The relationship was characterized as: y = 2.345 − (3.4 × 10−6) x3 (R2 = 0.865, F = 95.673, p < 0.001). Railway buffer distance demonstrates a significant negative correlation with hepatitis E annual incidence, with regional hepatitis E annual incidence showing significant decreasing trends as railway buffer zone scope expands. Figure 5, combined with the spatial overlay analysis of annual incidence distribution and railway networks, reveals that railway hubs and areas along railway lines with dense populations, such as the Beijing–Tianjin–Hebei and Yangtze River Delta urban clusters, exhibit significantly higher hepatitis E annual incidence compared to remote areas.
3.3.2 Highway network proximity analysis
Highway proximity analysis yielded even stronger correlations than railway networks (R2 = 0.892–0.971, p < 0.001), reflecting the more geographic coverage and greater relevance of road transportation for routine healthcare access, emergency medical services, and daily population mobility patterns.

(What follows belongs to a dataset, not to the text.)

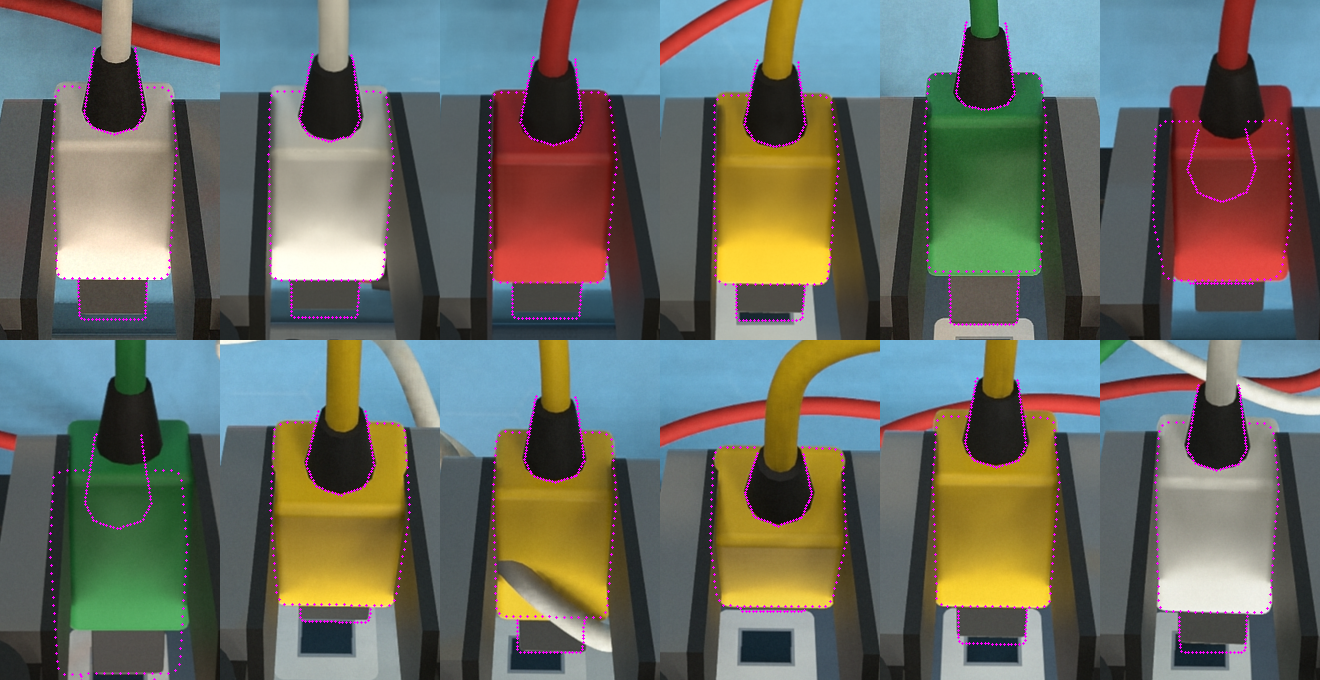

The cubic regression model demonstrated: y = 1.203 − (2.4 × 10−5) x3 (R2 = 0.971, F = 225.618, p < 0.001). Highway buffer distance demonstrates a significant negative correlation with hepatitis A annual incidence, with hepatitis A annual incidence showing stepwise decreasing trends as distance from highways gradually increases. Figure 6, combined with the spatial overlay analysis of annual incidence distribution and highway networks, reveals that highway corridor areas, especially major transportation arteries and urban–rural transition zones, exhibit significantly higher hepatitis A annual incidence compared to areas distant from highways, reflecting the complex relationship between transportation connectivity, sanitation infrastructure, and vaccination program accessibility.
Analysis yielded: y = 2.546 − (3.8 × 10−6) x3 (R2 = 0.962, F = 178.334, p < 0.001). Highway buffer distance demonstrates a significant negative correlation with hepatitis B annual incidence, with hepatitis B annual incidence showing gradient-style decreasing characteristics as highway buffer area scope expands. The spatial overlay analysis in Figure 7, combined with the annual incidence distribution and highway network analysis, demonstrates that highway corridor areas, especially major transportation arteries and urban–rural transition zones, exhibit significantly higher hepatitis B annual incidence compared to areas distant from highways. This may be related to factors such as dense populations and high mobility, while areas distant from highway buffer zones show decreasing annual incidence trends.
The relationship followed: y = 2.75 − (3.4 × 10−6) x3 (R2 = 0.892, F = 95.673, p < 0.001). Highway buffer distance demonstrates a significant negative correlation with hepatitis C annual incidence, showing significant decreasing trends in hepatitis C annual incidence as distance from major transportation arteries increases. Figure 6, combined with the spatial overlay analysis of annual incidence distribution and highway networks, reveals that highway corridor areas exhibit significantly higher hepatitis C annual incidence compared to areas distant from highways, potentially reflecting limited access to harm reduction programs, specialized treatment services, and prevention interventions in transportation-disadvantaged areas.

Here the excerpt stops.